Two of them? Couldn't warn me about that, Gabriel?
Patrick shook his head. No matter. He could handle a couple of pixies, particularly when they were so enrapt in the scene up ahead.
"What are you talking about?" Liv was saying. "Fix what?"
Patrick had been ignoring their conversation. Now Gabriel was saying, again, that he didn't know what Liv was talking about. Patrick watched the pixies, timing his attack.
"You just said you had an hour to fix it," she said. "What does--?" She stopped, as if the realization hit her at the same time it did Patrick. As he whispered, "Cach," she echoed it in English.
"Okay," Liv said. "You've been infected with pixie dust. We can handle this. One hour, huh?" She muttered under her breath, "Couldn't get the usual forty-eight, could you? Gabriel Walsh requires a real challenge."
"Olivia, I have no idea--"
"Yeah, yeah, you don't know what I'm talking about. Just hold tight. We'll get this...Gabriel?"
"Yes?"
A thud. Then Liv's voice. "What the hell? Get your--"
Another thump. Patrick ran to the corner and swung around it to see Gabriel there with his hands wrapped around Olivia's neck.
TWENTY-SIX
GABRIEL
Gabriel had often heard the phrase "wanting to throttle" someone. Longing to put your hands around a person's neck and squeeze. It was, he presumed, an expression of frustration rather than an actual desire to kill. Normal people didn't smile when they said they wanted to shoot someone or bash their head in. They would, however, chuckle or roll their eyes when expressing a desire to strangle.
When Olivia texted him this suggestion, she'd even acknowledged that. Pretend to strangle me. I'm sure you've wanted to do it often enough LOL.
Except he hadn't. Any frustration he'd felt was exasperation, usually when she did something reckless, and it would hardly make sense to have the urge to kill someone because she was doing something that could get her killed.
Olivia, though, had likely battled the impulse to strangle him. Throttle some sense into him--that's how she'd put it. Understandable. But he'd never had that frustration with her. Even when she'd suggested he feign strangulation, he'd wanted to text back and say no, he'd rather not. He'd refrained only because he recognized that this was the best plan.
So he put his hands around her neck and squeezed, and it was one of the most difficult things he'd done in his life.
He had no issue with violence--that was the language of the streets. This was different. He put his hands around Olivia's neck, and he heard the pixie's words again, about fixing the problem, and it didn't matter if there was not one cell in his body that believed killing Olivia would fix anything in his life, that was still what this felt like. The culmination of all the tumult she'd brought into his world, twisted into a nightmare where he put his hands around her neck and squeezed until he was free.
It didn't matter that his hands barely cinched her neck. Didn't matter that she snuck a smile at him before she closed her eyes. That she stuck her tongue out the corner of her mouth, faking comic-level strangulation. That she did not tense, even for a second.
She trusted him.
Olivia let him put his hands around her neck, knowing the pixie had tried to convince him to kill her and trusting that he would not.
He didn't deserve that trust. Had not earned it. Wasn't sure he wanted the responsibility of it.
But it wasn't a matter of what he wanted. One didn't ask for trust. One received it as a gift. Olivia gave him hers, and he did want it. Any thoughts to the contrary arose from fear--the terror that he could not live up to the responsibility of her trust and therefore it was safest to refuse it.

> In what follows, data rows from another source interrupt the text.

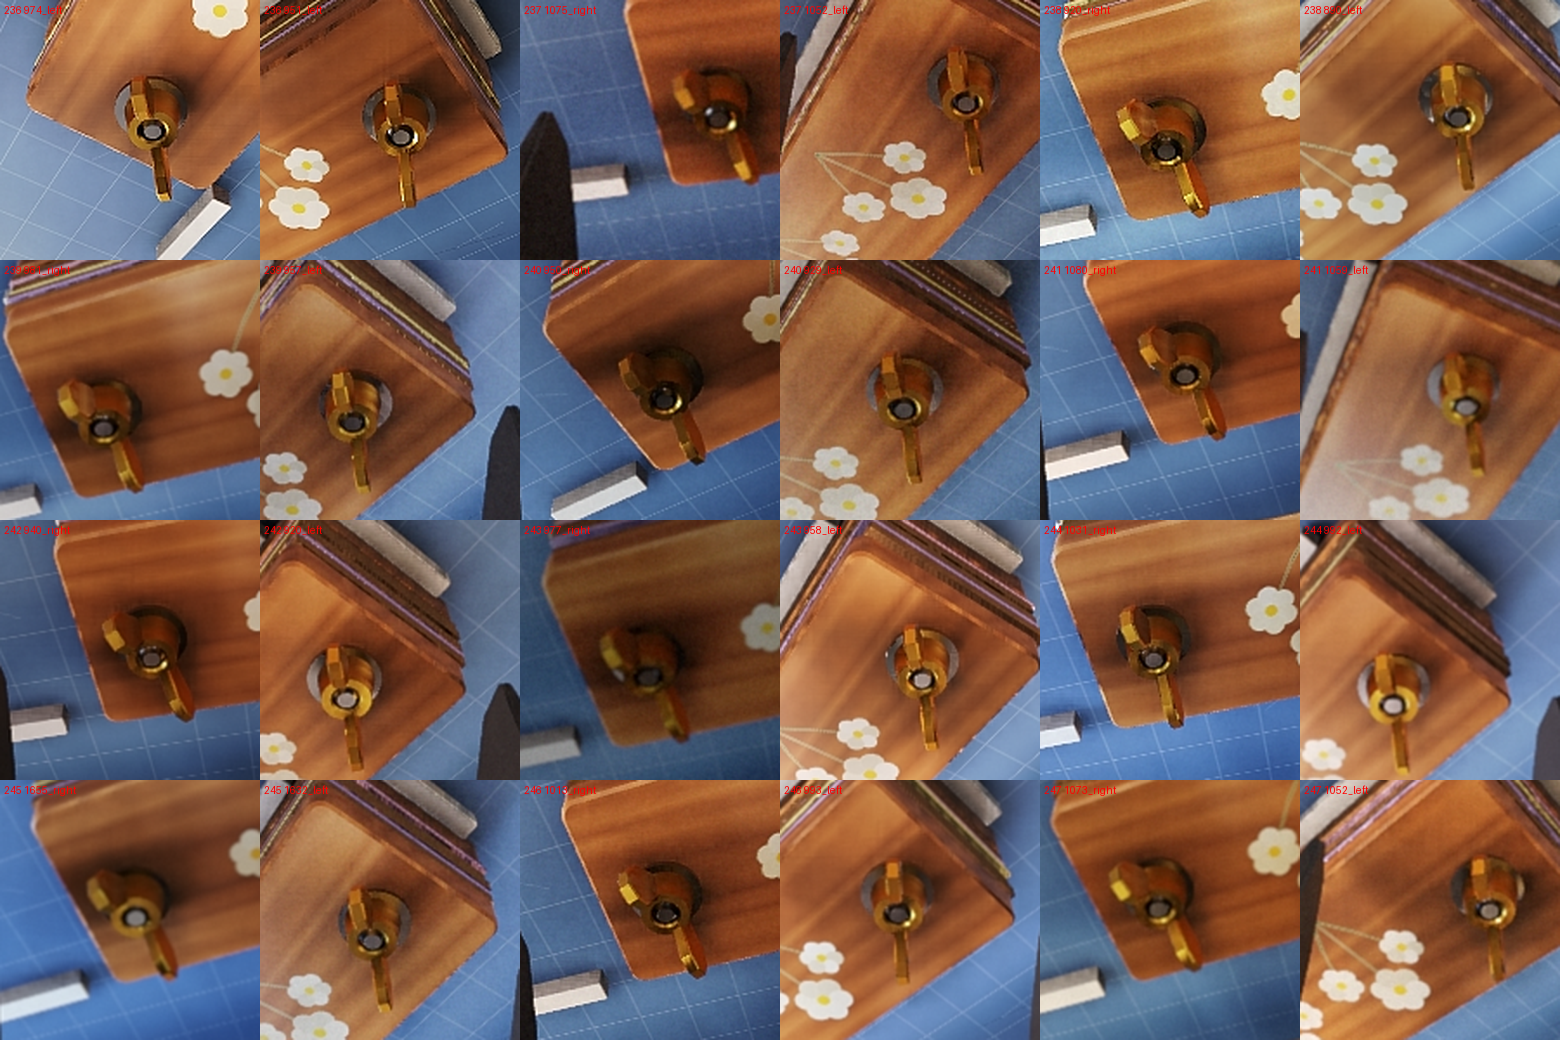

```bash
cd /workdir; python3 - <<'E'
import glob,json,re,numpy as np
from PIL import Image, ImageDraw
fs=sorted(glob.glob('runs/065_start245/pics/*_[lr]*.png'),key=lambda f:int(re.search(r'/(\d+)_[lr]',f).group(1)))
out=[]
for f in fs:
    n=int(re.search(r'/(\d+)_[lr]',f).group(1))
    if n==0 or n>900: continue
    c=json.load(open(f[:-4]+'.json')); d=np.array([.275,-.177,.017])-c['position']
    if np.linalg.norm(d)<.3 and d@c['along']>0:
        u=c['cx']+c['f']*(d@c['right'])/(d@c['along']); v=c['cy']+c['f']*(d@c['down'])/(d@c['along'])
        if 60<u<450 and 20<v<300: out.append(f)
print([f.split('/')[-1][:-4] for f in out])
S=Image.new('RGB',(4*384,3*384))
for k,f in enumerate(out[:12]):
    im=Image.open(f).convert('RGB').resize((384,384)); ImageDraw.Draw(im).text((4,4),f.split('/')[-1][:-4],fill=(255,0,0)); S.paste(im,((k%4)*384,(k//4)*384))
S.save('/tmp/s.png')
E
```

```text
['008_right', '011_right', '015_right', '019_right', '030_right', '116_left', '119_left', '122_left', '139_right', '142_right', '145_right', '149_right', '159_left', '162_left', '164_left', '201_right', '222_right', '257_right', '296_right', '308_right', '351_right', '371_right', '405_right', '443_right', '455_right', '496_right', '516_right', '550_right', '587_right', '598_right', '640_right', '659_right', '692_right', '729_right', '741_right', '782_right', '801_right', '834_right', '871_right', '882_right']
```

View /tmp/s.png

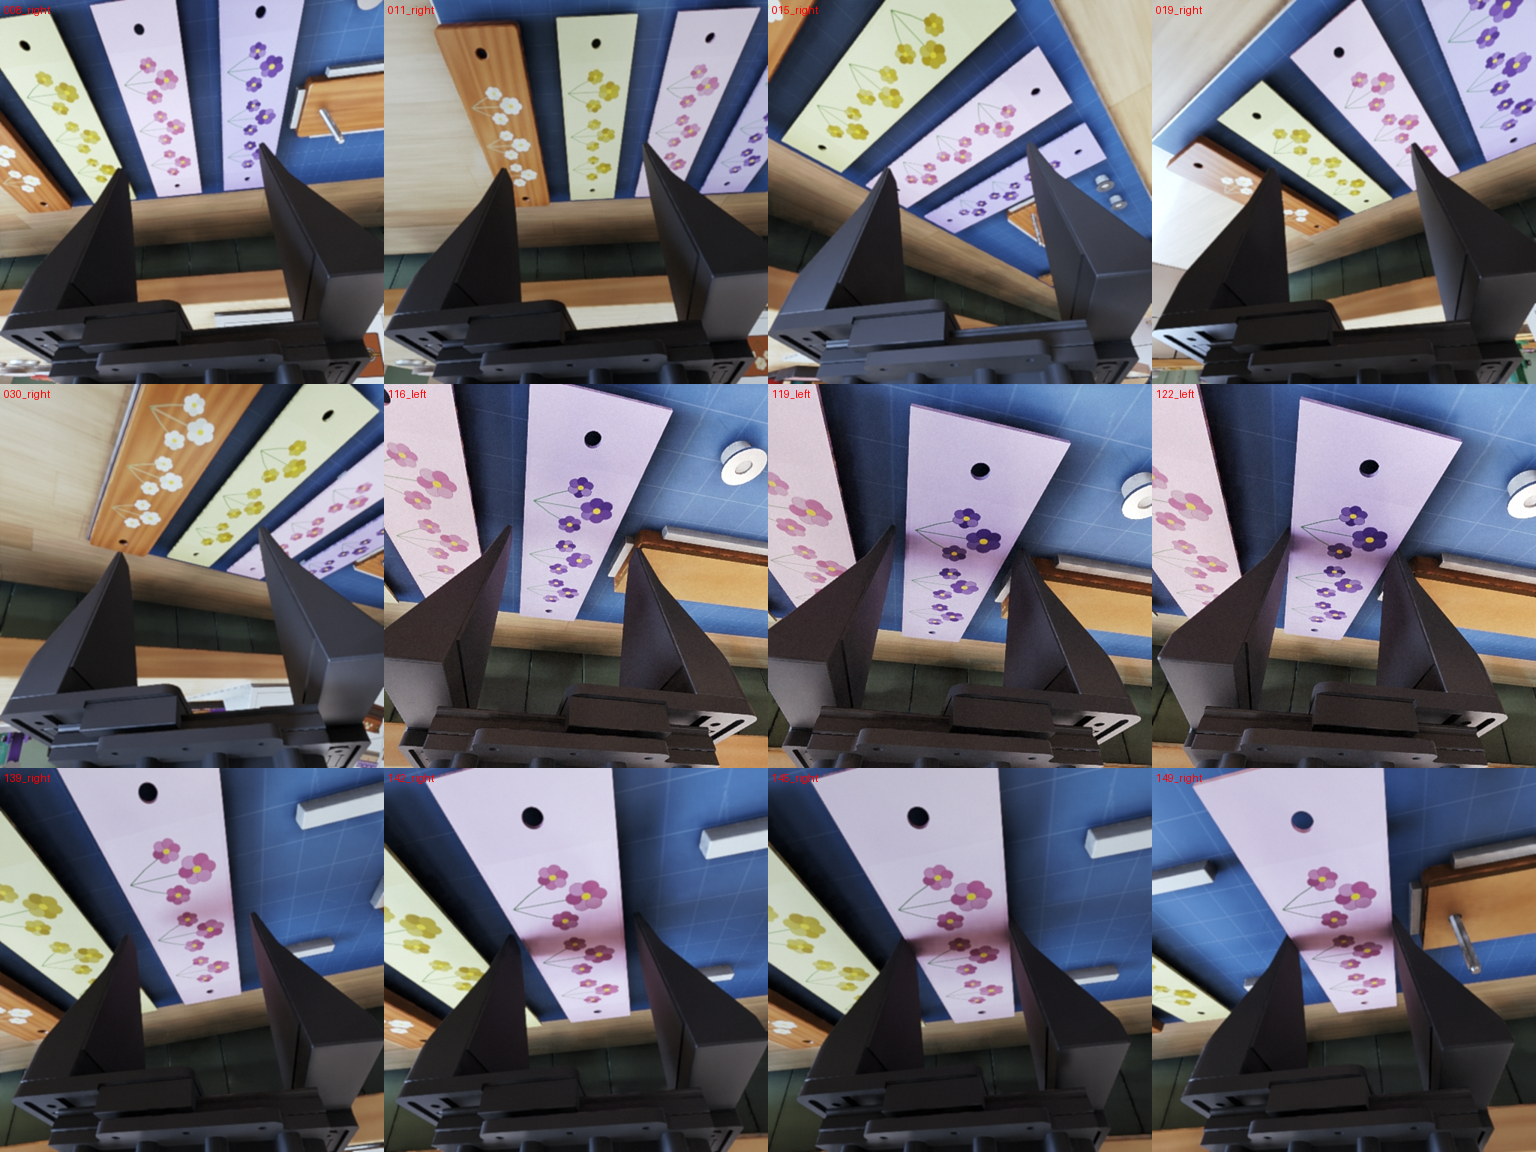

He might not like even pretending to throttle her, but he did, gritting his teeth and carrying through with the plan and--
"Gabriel!" a voice shouted, and he did not need to wonder who that was. Nor did Olivia, her green eyes flying open in a death-glare aimed in the intruder's direction, as her lips formed his name: "Patrick."
Of course it was Patrick. Doing exactly what he did best: interfering. The bocan shouted for Gabriel to stop as he raced forward, and the pixies launched themselves at him, taking him down.
"Just keep going," Olivia whispered, which was rather like carrying on a stage play while a riot erupted in the audience.
Patrick had come to their rescue. Damn him.
This was precisely what they had tried to avoid, ignoring his texts, giving him false directions and GPS coordinates. Gabriel would pretend to kill Olivia, and then once the pixies were convinced of success, they'd turn the tables. If they needed Patrick's help then, he would be within shouting distance. They did not, however, actually want him on the scene. And yet here he was, brawling with pixies.